Since we are talking about hostels, where would you stay on your RTW? Will you stay in hotels or hostels? Is AirBnB an option. especially if you were headed to Sochi? Or maybe a good idea is to couchsurf? But what if all your Turkish couchsurfing host wants to do is hit on you? What if his house smells faintly of onions and it permeates through all your clothes and you cannot stand the smell and all you want to do is to flee from his home? Wouldn’t that be rude? What is the etiquette of couchsurfing? Must you bring a gift for your host? Or do you have to cook for him as a gesture of thanks for hosting you? What if all you can come up with is instant noodles? How come supermarkets in Turkey don’t stock instant noodles? Don’t they eat ramen? Can you just live on kebabs everyday? What is the difference between an Adana kebab and an Iskender Kebab? Don’t they all taste the same? Isn’t a kofte kebab just a doner kebab on a stick? Have you tried asking that to a Turkish kebab connoisseur who gets so appalled that you don’t know the difference between an Adana and an Iskender that he spends the next 30 minutes explaining to you about various kinds of kebabs? When in your mind all you want is a packet of instant noodles?

What will you pack on your RTW trip? Will you bring a backpack or a suitcase? How heavy will your luggage be? Won’t you have to carry everything you have on your shoulders? Do you really need to bring five pairs of jeans? Are you going to bring along your favourite red socks? What if you are in Bosnia and everyone else is wearing black jackets and black socks and you look like a complete idiot in your red socks? What if you are in a mall in Sarajevo and a blonde Bosnian supermodel is about to come up to you and chat you up and notices your red socks and immediately changes her mind and walks away? Maybe it wasn’t the red socks, maybe you just smell funny? Could it have been the onions from your Turkish couchsurfing friend?

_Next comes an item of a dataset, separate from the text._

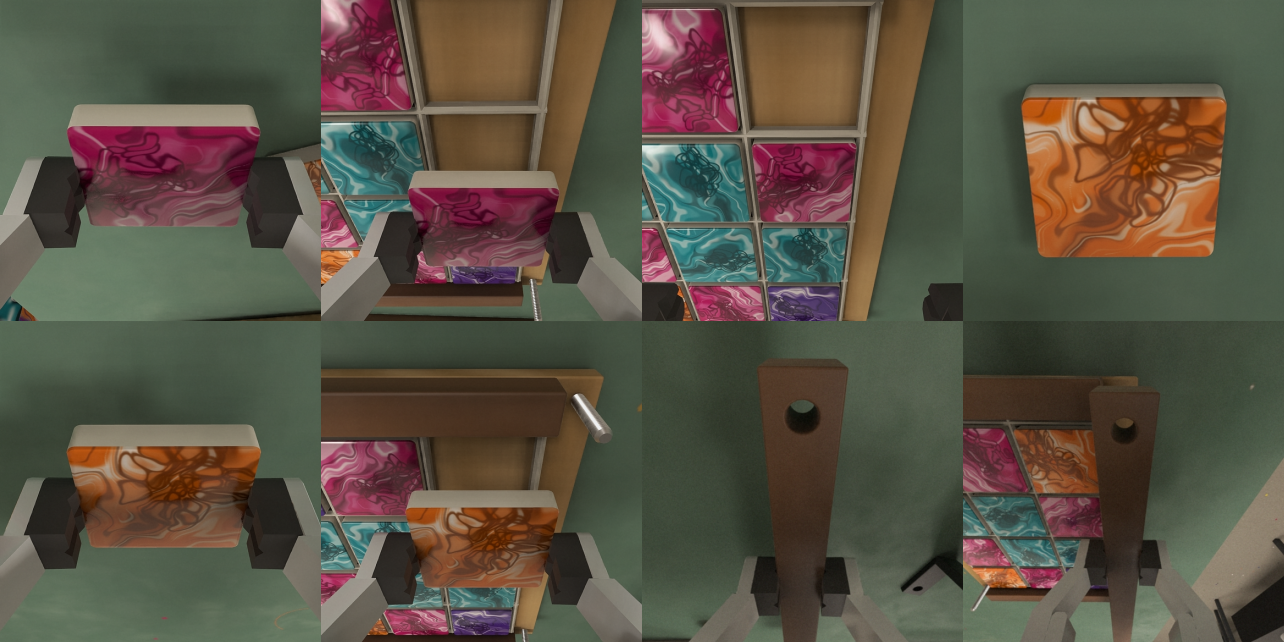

How would you keep in touch with everyone back home? Will you use Facebook? Or will you Skype your way through the world? Will you keep a blog so that family and friends can keep track of your travels? Will your blog be updated regularly or will you decide to go “Fuck it, I’ll update the blog when I get home” and then realise you have a backlog of 6 months worth of posts to update? What will you do then? Will you create a stupid blog post asking all sorts of questions incessantly and hope your readers won’t notice that your last RTW recap post was more than a month ago?

What if you could travel the world and money and time is not a concern? Would you go on a round the world trip?

ps. If you have not yet realised, every sentence in this article is a question. the idea behind this post comes from Padget Powell’s ‘The Interrogative Mood: A Novel?” which is a good read that you should definitely check out and perhaps pick up for your travels.

pps. Everything in the article happened, except for the bit about onions.